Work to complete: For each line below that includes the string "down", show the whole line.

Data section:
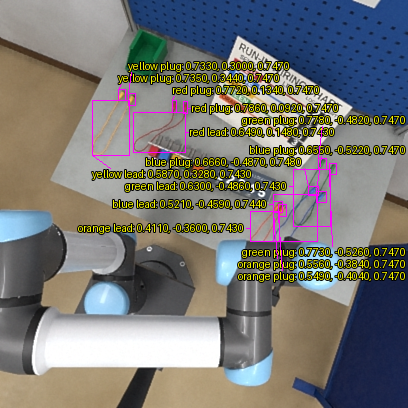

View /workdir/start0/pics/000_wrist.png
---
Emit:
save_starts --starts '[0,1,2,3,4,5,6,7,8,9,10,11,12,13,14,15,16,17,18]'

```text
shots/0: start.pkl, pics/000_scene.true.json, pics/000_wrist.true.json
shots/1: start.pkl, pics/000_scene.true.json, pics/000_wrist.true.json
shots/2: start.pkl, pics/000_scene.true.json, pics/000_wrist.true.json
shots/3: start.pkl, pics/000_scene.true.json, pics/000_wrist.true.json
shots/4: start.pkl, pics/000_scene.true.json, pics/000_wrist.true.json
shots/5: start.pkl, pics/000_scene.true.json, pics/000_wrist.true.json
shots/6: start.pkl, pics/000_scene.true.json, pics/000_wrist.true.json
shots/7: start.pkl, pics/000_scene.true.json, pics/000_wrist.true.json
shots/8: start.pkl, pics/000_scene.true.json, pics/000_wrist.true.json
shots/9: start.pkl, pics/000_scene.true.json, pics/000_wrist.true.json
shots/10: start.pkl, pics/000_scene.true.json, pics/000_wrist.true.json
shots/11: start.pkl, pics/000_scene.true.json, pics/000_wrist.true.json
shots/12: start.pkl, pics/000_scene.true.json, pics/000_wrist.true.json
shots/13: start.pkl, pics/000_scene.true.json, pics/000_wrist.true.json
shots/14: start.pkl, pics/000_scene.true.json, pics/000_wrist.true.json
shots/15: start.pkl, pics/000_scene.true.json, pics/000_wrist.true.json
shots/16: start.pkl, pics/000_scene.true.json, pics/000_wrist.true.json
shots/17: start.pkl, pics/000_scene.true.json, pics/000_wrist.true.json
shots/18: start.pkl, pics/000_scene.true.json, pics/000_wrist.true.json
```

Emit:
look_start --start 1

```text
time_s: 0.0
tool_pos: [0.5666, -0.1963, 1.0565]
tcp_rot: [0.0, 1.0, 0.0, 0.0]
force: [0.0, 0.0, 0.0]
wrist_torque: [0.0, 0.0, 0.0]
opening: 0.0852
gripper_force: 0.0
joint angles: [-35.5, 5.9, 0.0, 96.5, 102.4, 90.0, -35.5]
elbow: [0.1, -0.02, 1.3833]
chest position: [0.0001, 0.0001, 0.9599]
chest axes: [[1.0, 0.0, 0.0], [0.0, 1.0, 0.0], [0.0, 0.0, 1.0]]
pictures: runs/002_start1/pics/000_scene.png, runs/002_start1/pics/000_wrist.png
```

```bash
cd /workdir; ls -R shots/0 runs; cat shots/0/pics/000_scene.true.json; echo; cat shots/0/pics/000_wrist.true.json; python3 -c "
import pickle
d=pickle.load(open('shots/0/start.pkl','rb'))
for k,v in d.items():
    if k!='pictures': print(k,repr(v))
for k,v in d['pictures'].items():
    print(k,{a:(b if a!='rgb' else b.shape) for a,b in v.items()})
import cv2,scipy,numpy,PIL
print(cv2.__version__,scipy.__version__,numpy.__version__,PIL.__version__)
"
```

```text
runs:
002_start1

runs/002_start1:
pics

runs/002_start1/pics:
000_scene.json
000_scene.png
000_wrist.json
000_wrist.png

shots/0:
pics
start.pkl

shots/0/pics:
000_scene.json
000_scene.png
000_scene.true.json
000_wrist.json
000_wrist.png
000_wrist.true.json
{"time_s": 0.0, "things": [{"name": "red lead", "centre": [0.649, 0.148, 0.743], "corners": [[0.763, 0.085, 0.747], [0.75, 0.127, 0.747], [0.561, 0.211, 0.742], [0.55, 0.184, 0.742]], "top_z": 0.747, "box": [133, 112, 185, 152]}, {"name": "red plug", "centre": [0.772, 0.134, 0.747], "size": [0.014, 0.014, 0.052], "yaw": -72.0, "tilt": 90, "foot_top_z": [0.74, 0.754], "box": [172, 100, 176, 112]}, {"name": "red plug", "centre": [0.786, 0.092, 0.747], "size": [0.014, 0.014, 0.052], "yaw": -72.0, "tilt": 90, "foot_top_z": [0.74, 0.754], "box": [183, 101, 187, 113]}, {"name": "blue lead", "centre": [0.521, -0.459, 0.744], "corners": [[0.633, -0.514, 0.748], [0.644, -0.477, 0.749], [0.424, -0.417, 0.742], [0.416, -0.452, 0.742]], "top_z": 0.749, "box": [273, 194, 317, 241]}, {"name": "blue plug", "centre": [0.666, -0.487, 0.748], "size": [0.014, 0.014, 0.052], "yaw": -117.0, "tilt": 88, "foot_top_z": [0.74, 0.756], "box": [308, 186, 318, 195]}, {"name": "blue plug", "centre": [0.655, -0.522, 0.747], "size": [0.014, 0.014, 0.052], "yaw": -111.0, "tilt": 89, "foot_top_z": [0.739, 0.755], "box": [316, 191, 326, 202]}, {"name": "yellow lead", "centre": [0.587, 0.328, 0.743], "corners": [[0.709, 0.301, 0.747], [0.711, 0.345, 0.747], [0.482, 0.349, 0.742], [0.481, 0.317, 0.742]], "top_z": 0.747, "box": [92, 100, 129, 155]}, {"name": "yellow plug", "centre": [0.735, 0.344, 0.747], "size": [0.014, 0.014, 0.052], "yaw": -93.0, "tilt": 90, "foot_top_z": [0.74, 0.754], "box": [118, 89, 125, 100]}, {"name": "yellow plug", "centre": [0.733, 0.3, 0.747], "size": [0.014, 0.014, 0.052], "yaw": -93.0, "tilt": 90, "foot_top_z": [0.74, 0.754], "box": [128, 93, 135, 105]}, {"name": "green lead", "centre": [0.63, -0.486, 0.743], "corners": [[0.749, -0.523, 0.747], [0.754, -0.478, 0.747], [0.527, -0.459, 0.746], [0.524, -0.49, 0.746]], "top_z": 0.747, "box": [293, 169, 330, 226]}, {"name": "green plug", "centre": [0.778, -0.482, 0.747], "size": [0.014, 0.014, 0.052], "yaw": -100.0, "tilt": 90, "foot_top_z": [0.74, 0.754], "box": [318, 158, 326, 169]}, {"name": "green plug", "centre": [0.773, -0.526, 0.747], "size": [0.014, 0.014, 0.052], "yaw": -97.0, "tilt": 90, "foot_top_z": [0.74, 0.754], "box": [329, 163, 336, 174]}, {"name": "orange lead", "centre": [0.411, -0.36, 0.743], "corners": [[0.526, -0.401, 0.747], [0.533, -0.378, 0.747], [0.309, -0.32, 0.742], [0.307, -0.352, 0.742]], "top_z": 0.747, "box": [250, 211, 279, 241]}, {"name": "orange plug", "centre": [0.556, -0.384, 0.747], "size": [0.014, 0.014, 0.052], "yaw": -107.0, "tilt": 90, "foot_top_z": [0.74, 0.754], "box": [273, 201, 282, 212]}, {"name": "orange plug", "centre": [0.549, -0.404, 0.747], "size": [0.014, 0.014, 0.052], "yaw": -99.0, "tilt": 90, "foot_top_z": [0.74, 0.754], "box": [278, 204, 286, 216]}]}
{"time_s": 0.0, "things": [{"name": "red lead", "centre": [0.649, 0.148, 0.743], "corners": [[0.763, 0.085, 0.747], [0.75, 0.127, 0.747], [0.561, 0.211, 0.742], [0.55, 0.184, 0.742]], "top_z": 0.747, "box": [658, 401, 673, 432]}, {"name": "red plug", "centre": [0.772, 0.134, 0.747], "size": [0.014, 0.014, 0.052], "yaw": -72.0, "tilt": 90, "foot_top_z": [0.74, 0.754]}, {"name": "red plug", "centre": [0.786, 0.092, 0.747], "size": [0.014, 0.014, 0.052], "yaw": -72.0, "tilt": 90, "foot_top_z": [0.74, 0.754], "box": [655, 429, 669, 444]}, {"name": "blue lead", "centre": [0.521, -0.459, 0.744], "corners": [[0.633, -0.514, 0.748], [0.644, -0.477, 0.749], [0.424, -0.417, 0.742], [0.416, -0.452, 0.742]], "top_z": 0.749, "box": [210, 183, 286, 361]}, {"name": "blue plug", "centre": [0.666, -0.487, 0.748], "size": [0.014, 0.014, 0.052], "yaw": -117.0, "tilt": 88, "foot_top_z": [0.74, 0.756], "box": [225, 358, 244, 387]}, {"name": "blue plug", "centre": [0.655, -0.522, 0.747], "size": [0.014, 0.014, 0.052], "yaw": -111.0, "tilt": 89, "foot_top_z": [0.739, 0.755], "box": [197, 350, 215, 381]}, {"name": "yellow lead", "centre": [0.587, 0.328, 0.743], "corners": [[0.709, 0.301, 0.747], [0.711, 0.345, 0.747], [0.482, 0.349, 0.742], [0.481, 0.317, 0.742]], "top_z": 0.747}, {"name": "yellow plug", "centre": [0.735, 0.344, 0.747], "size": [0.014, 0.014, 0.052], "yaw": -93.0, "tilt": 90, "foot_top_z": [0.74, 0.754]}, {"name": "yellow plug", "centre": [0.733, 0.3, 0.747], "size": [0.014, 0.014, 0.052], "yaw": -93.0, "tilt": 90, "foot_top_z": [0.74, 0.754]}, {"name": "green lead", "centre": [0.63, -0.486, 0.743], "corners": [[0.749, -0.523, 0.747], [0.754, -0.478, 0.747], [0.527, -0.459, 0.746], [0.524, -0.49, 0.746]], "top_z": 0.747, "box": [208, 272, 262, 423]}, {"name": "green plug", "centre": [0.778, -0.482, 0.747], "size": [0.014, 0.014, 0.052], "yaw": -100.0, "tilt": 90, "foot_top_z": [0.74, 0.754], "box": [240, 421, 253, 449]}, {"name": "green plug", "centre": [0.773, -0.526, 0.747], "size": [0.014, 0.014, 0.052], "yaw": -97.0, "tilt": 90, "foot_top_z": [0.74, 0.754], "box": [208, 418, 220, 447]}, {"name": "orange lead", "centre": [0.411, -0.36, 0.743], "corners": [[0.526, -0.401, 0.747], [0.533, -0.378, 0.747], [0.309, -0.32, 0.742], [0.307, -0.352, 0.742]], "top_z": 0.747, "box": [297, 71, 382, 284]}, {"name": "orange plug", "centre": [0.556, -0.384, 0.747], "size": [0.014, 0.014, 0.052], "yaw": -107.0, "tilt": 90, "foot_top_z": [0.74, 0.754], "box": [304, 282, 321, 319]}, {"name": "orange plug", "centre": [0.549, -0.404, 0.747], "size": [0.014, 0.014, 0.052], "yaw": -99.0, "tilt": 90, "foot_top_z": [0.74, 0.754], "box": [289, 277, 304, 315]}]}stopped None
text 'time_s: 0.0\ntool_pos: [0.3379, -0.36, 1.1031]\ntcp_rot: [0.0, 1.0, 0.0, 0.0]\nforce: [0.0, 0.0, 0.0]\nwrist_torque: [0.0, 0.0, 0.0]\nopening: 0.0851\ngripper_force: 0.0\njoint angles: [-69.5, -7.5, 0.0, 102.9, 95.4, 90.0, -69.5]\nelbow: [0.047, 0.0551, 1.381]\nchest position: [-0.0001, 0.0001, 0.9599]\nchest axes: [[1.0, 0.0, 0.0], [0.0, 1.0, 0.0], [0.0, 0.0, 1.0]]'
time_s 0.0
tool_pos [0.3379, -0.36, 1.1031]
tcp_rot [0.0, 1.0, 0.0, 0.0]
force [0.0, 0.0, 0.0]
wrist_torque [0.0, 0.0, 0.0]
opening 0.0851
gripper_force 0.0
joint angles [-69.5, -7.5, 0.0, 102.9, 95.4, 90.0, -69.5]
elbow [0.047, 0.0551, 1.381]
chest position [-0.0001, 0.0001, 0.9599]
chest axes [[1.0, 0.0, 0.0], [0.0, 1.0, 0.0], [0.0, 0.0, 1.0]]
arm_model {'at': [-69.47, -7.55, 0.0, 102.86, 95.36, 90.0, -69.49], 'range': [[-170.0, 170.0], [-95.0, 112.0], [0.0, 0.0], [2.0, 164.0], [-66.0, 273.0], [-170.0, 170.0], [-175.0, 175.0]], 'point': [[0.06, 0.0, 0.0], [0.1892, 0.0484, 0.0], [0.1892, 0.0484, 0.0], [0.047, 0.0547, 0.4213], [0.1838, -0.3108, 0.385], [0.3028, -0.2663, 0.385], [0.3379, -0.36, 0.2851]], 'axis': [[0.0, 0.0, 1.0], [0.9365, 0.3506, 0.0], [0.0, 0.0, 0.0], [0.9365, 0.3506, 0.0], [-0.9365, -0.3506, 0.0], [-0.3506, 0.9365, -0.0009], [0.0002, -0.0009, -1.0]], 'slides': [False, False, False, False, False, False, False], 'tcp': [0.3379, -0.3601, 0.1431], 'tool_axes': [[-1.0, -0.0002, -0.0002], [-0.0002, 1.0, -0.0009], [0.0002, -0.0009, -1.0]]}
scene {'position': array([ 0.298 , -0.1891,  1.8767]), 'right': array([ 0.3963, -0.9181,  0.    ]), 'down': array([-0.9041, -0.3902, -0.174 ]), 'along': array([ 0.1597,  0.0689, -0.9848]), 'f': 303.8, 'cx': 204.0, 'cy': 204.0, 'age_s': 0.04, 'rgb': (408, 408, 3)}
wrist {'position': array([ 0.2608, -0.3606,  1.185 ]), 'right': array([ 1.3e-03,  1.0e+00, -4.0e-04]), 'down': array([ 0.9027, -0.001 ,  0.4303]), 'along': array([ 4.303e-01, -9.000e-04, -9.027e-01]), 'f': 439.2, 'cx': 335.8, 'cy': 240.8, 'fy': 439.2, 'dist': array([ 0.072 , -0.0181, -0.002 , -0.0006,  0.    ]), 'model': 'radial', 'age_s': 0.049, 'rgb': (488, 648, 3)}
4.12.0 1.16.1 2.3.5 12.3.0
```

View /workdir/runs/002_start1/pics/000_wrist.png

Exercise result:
scene {'position': array([ 0.298 , -0.1891,  1.8767]), 'right': array([ 0.3963, -0.9181,  0.    ]), 'down': array([-0.9041, -0.3902, -0.174 ]), 'along': array([ 0.1597,  0.0689, -0.9848]), 'f': 303.8, 'cx': 204.0, 'cy': 204.0, 'age_s': 0.04, 'rgb': (408, 408, 3)}
wrist {'position': array([ 0.2608, -0.3606,  1.185 ]), 'right': array([ 1.3e-03,  1.0e+00, -4.0e-04]), 'down': array([ 0.9027, -0.001 ,  0.4303]), 'along': array([ 4.303e-01, -9.000e-04, -9.027e-01]), 'f': 439.2, 'cx': 335.8, 'cy': 240.8, 'fy': 439.2, 'dist': array([ 0.072 , -0.0181, -0.002 , -0.0006,  0.    ]), 'model': 'radial', 'age_s': 0.049, 'rgb': (488, 648, 3)}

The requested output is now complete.